Wir hatten uns zwar gegenseitig markiert, aber die vollständige Paarungszeremonie hatten wir noch nicht vollzogen. Der Tradition nach mussten beide Partner unter dem Vollmond stehen, ihre Handflächen aneinanderpressen und sich jeweils mit einer Klaue die Handfläche aufschneiden, damit sich ihr Blut als Zeugnis ihrer Hingabe vermischen konnte.

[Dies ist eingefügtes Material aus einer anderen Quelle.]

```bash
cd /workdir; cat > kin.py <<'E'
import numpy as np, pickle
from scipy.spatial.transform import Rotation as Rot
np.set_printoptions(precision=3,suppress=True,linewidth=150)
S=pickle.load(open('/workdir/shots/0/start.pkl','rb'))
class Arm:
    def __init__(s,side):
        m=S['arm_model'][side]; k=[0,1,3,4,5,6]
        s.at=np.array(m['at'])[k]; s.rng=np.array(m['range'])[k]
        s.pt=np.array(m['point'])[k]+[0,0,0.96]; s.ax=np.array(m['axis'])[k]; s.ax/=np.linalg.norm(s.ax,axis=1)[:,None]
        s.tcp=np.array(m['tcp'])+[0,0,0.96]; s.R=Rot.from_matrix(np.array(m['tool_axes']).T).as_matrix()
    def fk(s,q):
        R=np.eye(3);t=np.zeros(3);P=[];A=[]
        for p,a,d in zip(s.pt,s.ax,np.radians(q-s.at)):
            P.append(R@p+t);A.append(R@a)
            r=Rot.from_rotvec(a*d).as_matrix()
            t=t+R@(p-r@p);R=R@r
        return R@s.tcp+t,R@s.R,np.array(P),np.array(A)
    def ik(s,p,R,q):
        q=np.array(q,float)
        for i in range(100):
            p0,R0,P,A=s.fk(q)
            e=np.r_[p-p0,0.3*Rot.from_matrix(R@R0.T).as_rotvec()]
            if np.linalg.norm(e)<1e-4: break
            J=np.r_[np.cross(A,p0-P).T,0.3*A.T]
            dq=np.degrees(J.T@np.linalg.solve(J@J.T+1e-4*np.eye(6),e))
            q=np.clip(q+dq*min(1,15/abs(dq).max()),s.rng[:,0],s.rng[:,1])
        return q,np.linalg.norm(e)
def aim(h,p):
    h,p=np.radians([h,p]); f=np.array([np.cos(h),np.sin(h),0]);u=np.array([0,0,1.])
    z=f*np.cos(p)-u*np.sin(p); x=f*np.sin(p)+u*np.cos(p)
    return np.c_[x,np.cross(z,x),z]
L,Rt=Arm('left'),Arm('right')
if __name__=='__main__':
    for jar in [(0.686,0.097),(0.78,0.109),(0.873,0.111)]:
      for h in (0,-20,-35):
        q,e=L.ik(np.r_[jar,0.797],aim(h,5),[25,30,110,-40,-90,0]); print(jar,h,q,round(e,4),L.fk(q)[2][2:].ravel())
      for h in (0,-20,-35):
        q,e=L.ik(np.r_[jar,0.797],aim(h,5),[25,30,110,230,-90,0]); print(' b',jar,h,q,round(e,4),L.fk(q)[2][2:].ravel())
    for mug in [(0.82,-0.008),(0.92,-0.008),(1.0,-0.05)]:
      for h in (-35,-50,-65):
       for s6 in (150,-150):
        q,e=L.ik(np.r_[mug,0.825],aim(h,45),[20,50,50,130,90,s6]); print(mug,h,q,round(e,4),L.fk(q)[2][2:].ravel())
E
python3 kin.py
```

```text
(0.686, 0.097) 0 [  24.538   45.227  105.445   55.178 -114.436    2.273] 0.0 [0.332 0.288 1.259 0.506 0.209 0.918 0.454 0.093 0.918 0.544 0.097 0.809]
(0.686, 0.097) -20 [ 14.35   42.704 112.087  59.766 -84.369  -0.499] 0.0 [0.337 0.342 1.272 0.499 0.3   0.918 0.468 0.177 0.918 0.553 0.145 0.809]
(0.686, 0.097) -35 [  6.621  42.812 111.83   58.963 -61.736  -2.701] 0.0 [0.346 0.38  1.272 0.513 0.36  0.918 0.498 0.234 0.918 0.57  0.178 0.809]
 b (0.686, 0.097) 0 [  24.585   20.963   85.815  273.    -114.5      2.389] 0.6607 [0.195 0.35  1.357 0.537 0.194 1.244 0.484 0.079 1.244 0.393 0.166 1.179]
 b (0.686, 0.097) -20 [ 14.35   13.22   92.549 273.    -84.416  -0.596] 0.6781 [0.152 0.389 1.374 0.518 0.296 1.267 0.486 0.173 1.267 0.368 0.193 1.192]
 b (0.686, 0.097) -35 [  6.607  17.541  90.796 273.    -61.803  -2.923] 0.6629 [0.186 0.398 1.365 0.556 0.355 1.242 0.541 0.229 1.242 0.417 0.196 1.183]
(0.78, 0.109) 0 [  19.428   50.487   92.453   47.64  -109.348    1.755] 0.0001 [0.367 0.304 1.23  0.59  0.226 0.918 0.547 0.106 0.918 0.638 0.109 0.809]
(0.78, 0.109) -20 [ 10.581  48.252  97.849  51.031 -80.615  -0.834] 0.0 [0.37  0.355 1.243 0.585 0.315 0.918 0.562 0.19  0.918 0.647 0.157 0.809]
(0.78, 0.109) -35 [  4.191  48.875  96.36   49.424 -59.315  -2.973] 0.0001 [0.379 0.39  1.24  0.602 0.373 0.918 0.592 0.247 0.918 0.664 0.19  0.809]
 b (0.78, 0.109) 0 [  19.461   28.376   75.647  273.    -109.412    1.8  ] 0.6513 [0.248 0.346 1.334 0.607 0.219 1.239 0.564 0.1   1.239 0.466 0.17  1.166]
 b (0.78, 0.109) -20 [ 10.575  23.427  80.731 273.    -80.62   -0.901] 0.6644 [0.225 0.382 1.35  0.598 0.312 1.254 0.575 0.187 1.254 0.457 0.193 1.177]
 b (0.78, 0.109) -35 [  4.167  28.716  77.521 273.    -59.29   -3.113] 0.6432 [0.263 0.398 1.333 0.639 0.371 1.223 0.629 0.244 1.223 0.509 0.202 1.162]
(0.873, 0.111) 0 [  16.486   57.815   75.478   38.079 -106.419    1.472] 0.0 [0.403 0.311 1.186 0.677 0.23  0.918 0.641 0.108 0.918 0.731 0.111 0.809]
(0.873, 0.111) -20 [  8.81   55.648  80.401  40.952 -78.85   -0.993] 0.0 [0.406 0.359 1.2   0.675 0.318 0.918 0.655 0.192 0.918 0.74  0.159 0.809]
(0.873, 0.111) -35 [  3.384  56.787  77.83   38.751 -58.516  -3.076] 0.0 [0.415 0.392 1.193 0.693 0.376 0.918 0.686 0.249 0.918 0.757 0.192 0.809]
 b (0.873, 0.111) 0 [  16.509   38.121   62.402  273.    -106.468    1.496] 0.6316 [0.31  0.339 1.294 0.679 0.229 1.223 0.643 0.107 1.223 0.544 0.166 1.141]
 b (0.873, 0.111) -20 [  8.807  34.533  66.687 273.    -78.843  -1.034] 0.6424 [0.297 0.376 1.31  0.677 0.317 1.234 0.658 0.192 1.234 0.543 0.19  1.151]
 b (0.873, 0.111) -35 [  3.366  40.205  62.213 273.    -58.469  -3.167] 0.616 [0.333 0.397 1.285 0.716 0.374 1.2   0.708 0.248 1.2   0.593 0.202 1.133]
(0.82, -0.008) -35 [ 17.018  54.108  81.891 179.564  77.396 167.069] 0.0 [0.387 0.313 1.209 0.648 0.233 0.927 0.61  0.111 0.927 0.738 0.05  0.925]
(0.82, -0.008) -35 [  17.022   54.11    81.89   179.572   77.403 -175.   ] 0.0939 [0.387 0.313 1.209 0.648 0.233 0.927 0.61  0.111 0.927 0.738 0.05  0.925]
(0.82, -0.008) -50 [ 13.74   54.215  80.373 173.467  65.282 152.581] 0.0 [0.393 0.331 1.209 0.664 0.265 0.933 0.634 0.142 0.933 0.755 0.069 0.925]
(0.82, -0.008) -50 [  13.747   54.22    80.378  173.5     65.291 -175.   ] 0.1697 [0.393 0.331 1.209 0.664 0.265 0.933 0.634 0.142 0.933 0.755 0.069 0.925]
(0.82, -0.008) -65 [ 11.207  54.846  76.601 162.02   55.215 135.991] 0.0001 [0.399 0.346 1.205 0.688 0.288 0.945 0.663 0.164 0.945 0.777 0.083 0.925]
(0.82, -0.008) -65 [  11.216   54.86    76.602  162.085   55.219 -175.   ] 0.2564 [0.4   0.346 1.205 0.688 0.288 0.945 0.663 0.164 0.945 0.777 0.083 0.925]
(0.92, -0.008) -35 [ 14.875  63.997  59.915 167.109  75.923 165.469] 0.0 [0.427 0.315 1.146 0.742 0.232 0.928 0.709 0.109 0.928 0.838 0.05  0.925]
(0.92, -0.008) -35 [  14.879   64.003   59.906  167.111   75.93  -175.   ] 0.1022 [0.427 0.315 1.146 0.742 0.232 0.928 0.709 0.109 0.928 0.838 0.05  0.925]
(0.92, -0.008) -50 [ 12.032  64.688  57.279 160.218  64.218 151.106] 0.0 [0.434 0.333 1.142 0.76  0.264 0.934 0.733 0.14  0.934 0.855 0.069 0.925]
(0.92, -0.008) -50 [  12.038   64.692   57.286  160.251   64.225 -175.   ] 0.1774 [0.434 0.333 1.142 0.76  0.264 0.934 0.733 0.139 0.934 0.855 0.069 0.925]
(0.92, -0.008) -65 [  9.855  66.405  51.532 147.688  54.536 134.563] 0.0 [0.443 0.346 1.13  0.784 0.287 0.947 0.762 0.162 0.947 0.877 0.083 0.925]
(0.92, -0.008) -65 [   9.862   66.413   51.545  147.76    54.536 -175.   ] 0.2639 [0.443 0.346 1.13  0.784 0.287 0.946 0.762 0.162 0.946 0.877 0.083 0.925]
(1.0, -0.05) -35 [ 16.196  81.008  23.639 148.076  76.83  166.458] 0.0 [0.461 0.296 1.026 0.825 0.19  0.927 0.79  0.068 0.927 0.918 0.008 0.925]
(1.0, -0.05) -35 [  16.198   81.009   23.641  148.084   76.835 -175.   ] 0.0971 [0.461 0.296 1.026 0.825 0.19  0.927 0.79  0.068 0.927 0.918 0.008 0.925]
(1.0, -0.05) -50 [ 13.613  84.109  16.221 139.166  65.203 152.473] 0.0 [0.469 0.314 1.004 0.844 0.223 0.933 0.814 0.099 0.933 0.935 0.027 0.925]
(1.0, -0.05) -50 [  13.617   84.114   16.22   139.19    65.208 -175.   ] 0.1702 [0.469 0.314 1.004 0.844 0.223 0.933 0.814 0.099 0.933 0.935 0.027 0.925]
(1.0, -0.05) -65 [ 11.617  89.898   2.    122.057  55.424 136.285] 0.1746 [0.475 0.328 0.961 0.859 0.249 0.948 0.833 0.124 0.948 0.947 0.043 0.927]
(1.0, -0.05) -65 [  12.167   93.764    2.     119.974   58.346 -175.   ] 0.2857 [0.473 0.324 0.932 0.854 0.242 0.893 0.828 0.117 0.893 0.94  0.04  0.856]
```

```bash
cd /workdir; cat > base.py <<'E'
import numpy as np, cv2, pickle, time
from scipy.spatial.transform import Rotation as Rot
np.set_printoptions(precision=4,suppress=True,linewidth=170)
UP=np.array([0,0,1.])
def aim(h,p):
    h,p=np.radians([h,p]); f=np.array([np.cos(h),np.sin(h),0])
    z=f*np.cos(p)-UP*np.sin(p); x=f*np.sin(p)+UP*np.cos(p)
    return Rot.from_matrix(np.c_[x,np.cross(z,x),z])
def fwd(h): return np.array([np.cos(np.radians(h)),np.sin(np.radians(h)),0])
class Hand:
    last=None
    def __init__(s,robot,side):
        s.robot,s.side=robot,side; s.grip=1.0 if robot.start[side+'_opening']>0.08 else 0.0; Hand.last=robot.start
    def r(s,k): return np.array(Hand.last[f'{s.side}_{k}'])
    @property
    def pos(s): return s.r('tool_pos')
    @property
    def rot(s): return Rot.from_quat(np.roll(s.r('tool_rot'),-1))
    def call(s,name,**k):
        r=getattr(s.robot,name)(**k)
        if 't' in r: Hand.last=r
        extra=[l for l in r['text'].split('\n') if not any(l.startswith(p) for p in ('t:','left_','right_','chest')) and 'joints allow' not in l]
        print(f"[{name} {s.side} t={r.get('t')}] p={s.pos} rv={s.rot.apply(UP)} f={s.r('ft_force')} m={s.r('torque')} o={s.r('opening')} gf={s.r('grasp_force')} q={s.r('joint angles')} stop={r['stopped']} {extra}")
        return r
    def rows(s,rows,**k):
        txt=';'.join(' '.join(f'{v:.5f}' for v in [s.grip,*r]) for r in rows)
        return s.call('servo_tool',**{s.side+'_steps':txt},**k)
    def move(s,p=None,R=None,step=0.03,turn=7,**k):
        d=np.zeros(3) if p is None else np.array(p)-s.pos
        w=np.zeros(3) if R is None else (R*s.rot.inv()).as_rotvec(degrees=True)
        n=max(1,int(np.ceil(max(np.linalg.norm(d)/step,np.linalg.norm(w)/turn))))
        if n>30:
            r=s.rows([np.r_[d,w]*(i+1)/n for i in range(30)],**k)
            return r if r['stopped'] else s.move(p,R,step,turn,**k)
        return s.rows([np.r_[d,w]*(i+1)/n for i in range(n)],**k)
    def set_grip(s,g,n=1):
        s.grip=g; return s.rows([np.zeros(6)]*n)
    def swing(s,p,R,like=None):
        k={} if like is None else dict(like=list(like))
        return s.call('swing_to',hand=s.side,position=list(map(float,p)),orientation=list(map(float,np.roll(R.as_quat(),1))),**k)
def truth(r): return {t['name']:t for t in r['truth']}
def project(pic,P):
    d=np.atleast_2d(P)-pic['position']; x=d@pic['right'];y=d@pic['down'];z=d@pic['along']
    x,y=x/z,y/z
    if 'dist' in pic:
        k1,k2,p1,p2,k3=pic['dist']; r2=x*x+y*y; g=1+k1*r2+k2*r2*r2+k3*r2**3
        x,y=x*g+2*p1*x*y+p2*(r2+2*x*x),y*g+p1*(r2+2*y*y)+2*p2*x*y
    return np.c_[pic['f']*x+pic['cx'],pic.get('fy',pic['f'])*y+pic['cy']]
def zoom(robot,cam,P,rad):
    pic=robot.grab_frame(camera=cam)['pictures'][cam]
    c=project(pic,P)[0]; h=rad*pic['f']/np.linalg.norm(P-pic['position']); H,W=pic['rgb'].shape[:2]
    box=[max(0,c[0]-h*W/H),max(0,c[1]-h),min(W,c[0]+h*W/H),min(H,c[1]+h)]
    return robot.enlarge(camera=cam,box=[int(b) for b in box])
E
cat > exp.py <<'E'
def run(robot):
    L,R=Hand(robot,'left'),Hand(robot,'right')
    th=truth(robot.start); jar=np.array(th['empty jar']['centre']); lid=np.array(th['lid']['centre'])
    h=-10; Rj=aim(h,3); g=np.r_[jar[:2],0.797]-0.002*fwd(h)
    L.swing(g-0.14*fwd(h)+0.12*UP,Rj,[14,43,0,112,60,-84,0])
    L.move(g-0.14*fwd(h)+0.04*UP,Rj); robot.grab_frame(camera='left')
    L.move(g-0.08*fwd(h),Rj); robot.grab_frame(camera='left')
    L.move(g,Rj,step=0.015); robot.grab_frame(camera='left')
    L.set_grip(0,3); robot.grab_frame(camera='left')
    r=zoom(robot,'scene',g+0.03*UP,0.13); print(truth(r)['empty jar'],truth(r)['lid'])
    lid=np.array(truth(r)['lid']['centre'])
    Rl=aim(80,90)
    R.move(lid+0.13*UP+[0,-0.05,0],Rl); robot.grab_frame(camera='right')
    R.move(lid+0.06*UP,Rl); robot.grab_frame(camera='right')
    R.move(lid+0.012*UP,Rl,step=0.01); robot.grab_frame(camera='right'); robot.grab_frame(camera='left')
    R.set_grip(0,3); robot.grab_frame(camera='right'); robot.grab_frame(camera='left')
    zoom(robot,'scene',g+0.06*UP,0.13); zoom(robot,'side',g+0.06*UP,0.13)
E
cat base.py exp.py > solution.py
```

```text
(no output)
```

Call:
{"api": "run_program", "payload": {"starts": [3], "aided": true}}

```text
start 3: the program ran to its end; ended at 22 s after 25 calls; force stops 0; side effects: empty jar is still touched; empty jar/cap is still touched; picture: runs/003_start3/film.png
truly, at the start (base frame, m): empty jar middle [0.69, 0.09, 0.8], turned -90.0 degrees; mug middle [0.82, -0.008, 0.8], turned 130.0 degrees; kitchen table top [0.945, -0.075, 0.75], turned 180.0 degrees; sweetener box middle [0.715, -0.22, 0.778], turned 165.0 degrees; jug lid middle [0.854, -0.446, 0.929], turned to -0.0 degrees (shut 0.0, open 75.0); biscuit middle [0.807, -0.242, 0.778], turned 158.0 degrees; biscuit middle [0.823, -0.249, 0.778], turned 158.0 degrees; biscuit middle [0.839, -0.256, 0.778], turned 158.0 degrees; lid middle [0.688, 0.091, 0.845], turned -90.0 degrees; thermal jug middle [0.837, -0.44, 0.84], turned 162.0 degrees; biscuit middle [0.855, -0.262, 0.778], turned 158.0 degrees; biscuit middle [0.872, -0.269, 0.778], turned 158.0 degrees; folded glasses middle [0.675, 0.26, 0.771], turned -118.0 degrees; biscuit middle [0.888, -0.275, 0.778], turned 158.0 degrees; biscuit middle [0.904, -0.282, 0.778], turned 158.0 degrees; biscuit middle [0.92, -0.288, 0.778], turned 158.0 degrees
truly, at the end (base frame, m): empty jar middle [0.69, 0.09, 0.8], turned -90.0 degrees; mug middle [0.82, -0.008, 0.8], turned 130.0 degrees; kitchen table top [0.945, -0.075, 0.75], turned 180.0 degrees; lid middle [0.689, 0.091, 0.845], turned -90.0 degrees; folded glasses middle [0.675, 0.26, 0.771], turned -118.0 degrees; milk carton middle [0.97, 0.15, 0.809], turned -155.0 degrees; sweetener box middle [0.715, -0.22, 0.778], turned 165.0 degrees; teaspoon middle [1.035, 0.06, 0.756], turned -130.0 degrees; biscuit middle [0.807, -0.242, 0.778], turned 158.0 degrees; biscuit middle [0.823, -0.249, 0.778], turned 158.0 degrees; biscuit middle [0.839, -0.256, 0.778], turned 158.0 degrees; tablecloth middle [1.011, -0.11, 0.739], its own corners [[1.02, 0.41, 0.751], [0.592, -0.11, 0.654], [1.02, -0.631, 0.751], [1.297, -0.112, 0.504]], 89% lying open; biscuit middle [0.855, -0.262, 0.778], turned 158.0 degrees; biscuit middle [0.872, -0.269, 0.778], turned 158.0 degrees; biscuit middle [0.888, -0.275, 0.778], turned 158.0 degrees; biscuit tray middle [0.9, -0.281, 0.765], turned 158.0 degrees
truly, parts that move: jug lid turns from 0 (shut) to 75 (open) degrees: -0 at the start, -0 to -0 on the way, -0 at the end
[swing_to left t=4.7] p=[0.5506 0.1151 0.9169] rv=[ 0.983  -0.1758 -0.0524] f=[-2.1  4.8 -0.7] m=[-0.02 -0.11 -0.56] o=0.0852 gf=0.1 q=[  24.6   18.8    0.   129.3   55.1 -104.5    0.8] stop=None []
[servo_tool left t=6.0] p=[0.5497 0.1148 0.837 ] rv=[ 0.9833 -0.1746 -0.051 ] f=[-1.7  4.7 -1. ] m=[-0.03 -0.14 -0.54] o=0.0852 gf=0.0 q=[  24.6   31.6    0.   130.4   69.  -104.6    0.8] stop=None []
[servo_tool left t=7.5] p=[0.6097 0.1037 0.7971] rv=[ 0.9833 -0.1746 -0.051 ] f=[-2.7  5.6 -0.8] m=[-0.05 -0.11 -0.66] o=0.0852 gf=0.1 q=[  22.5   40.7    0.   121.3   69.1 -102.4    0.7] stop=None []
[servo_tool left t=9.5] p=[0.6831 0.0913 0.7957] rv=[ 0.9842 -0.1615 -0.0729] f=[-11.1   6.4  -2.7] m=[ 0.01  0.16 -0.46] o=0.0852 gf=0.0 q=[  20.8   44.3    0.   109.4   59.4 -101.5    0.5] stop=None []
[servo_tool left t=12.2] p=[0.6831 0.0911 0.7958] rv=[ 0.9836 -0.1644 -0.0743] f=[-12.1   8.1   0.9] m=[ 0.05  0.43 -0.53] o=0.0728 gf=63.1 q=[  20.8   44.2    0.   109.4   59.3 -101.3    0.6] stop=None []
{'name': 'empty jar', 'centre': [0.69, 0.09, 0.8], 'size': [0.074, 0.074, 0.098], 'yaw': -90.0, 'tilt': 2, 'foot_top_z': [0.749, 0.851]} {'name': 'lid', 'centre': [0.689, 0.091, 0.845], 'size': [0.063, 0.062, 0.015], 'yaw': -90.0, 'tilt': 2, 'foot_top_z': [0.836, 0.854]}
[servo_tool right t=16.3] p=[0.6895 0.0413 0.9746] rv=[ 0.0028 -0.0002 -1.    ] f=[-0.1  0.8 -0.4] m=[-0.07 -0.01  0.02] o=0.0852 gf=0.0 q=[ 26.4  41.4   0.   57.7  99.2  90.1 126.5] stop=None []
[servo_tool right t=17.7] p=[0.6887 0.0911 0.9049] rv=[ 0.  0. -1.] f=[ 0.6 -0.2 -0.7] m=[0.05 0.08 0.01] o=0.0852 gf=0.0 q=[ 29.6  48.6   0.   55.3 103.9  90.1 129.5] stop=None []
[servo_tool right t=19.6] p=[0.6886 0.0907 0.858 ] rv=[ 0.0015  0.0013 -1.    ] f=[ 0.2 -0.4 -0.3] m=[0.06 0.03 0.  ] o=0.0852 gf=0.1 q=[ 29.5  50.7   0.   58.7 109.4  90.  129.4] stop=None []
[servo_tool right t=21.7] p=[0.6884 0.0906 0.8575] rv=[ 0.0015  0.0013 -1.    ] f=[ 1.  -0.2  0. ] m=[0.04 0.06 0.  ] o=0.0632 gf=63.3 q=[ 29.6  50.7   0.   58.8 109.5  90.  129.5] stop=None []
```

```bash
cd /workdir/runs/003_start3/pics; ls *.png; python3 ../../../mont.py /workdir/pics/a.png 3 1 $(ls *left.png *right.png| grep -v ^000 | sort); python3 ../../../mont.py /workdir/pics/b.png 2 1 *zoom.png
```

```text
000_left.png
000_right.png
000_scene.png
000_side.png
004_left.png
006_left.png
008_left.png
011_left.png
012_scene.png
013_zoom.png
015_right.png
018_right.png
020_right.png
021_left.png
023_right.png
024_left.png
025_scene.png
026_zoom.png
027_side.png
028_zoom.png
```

Danach drückten sie ihre Stirnen aneinander, damit Fragmente ihrer Seelen im anderen Wurzeln schlagen und miteinander verschmelzen konnten, um wahrhaft unzertrennlich zu werden.

Mein Herz setzte aus. „Du meinst …“

„Ich meine, ich werde dich formell zurückweisen“, fuhr er fort. „Der Prozess wird unsere Partnerbindung dauerhaft trennen und es mir ermöglichen, meiner wahren, schicksalsbestimmten Gefährtin nachzugehen.“

„Du wirfst mich raus?“, flüsterte ich.

„Die Blackthorne-Stiftung wird deine Ausbildung weiterhin finanzieren. Aber du musst dir bis Ende der Woche eine andere Unterkunft suchen.“

Ich trat von seinem Schreibtisch zurück. „Nein. Das werde ich nicht akzeptieren.“

Seine Augen verengten sich, und plötzlich fühlte sich der Raum kleiner an, die Luft schwerer. Der unverkennbare Druck der Alpha-Macht ging von ihm aus und presste sich gegen meine Brust.

„Du hast keine Wahl“, sagte er. „Du hast eine Ärztin manipuliert. Du hast eine Schwangerschaft vorgetäuscht, um unsere Bindung zu verlängern. Du hast Schande über den Namen meiner Familie gebracht.“

Jede Anschuldigung traf mich wie ein körperlicher Schlag. Ich umklammerte die Kante des Schreibtisches und kämpfte gegen den Alpha-Befehl an.

„Das habe ich nicht“, keuchte ich. „Nichts davon ist wahr.“

Der Druck verstärkte sich und zwang mich auf die Knie. Meine Wölfin wimmerte und unterwarf sich der überwältigenden Dominanz. Das war ein Dorian, wie ich ihn noch nie gesehen hatte. Er setzte seine volle Alpha-Macht gegen mich ein und brach sein Versprechen, meine Unterwerfung niemals zu erzwingen.

„Akzeptiere es“, befahl er. „Das Zurückweisungsritual wird stattfinden, ob du zustimmst oder nicht.“

Tränen verschleierten meine Sicht, als mir klar wurde, dass ich keine Wahl hatte. Unter seinem Alpha-Befehl würde ich alles verlieren: mein Zuhause, meine Sicherheit, meine letzte Verbindung zu der einzigen Familie, die ich seit Jahren gekannt hatte.